Panellists at the side meeting on R&D of NCD medicines

Speakers at the meeting have suggested ideas and proposals in hope to make drugs more affordable and accessible for patients, with many talking about more involvement by the public sector in research and development.

They were discussing at a side meeting of Prince Mahidol Award Conference (PMAC) 2019, which is an annual international conference focusing on policy-related health issues, as said on its website. The theme of this year’s conference is “The Political Economy of NCDs: A Whole of Society Approach”. NCDs stands for non-communicable diseases, which includes issues like cancer, cardiovascular disease, and respiratory disease.

PMAC 2019 says on its website of this year’s general objective as “to identify major bottlenecks, root causes and propose solutions at national and global level to accelerate implementation of NCD prevention and control.”

A panel at the conference held on 30 January was entitled, “Research & development of NCD medicines: how can affordability be built into the business model?” The event was moderated by Suerie Moon of the Graduate Institute Global Health Centre in Geneva.

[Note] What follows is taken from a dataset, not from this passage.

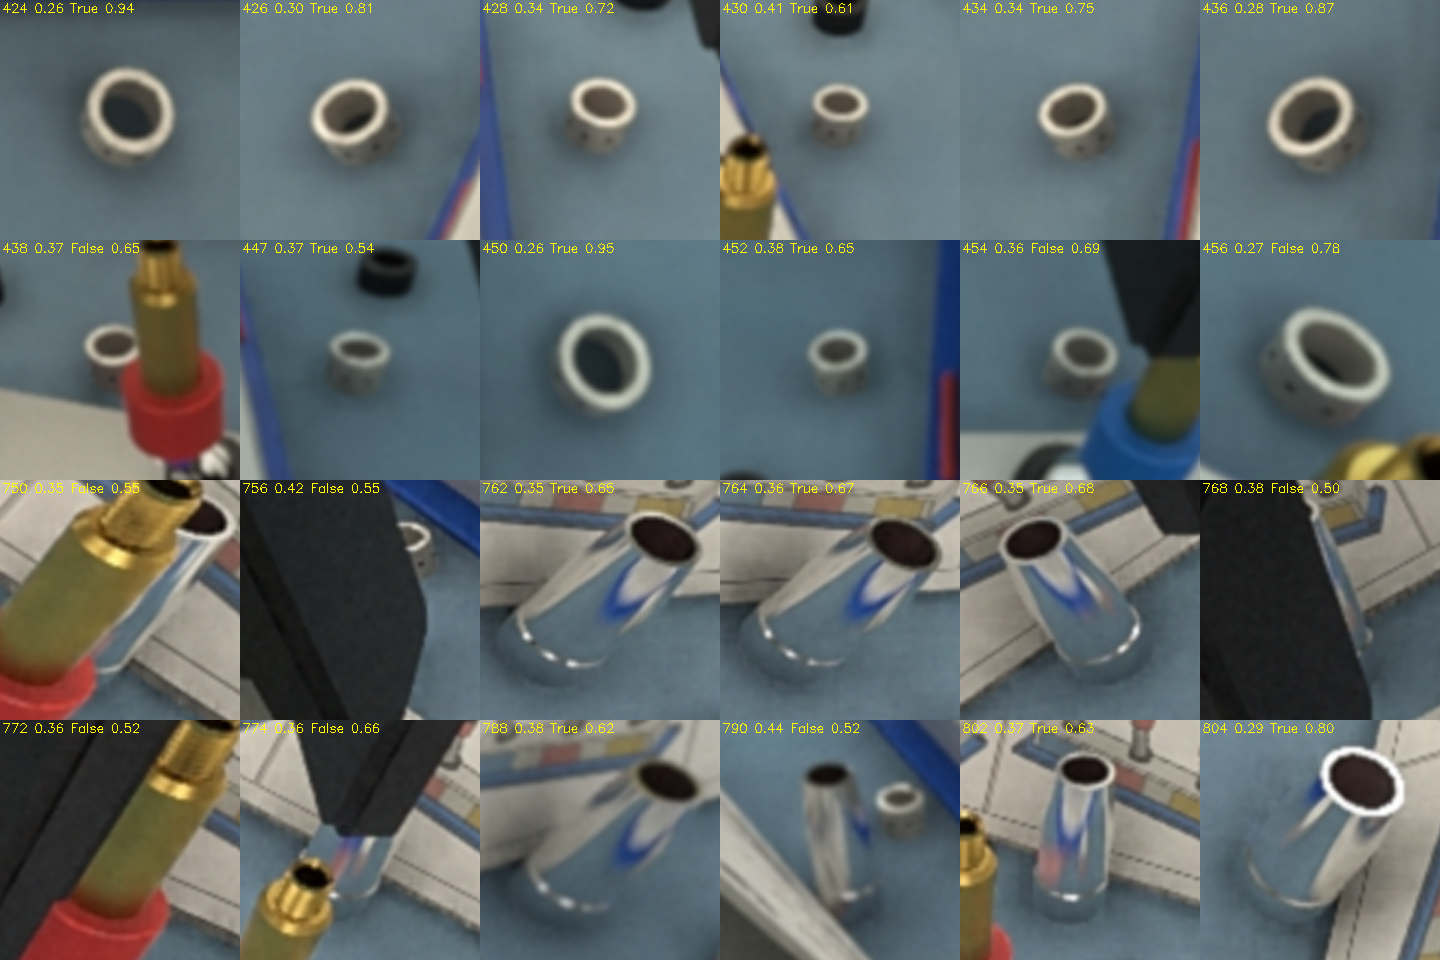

Discussions focused on how R&D could continue to produce safe and efficacious drugs while making it more affordable and accessible.

Though some speakers at the side meeting took the view that the current R&D business model has caused high prices in drugs, others said it has encouraged innovation in medicines and provided incentives for private manufacturers to invest in R&D.

Speakers also discussed about possible new models which could generate more affordable drugs and treatments.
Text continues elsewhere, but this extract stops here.